The Role and Regulation of Clearing Brokers-Revisited
The Business Lawyer, 2020
46 Pages Posted: 9 Sep 2020
Date Written: July 29, 2020
This article focuses on the liability of clearing brokers to introduced customers for the misconduct of their introducing firms. To delineate this liability, the article describes the distinct and separate responsibilities and functions of clearing and introducing firms in relation to transactions in introduced accounts. The article examines the key events that led Congress, in 1975, to mandate the U.S. Securities and Exchange Commission (“SEC”) to facilitate the establishment of a new and robust clearance and settlement system in the wake of the collapse of the prior, largely manual, system during the Paper Crunch crisis of the late 1960s and early 1970s as well as the resulting regulatory framework facilitated by the SEC between 1975 and 1982 that governs clearing brokers to this day. The article discusses the specific SEC and securities industry rules that form the core of this regulatory framework, which has guided the prevailing case-law on the liability of clearing brokers. The article also examines the more recent theories of clearing broker liability under the Bankruptcy Code and under state blue sky laws — theories that diverge from and conflict with prevailing case-law.

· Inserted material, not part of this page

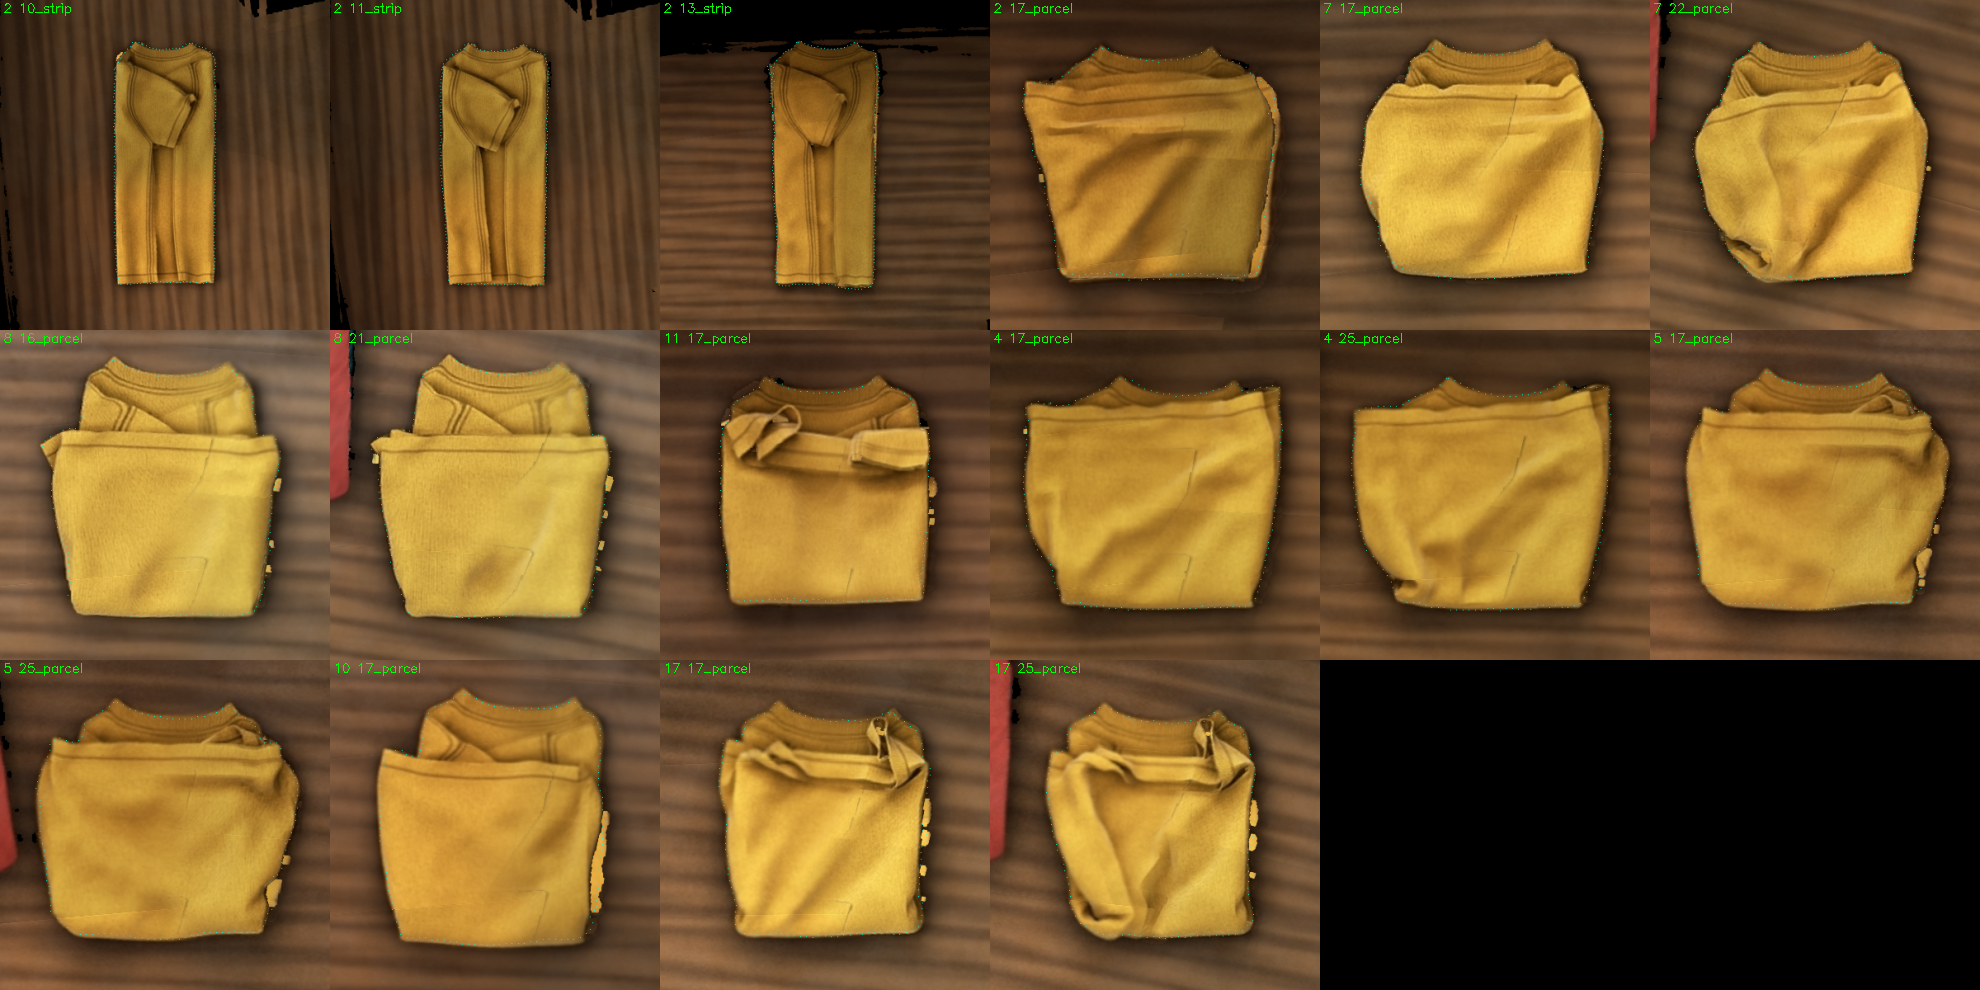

The article briefly discusses why claimants in arbitration seem to have a higher success rate against clearing brokers than plaintiffs do in court with respect to the same or similar claims. The article concludes with the observation that conflicting standards of conduct and liability in the area of clearing broker regulation and case-law are fundamentally undesirable and that such conflicts should be mitigated or eliminated in deference to the federal regulatory framework established between 1975 and 1982 and refined and strengthened to date.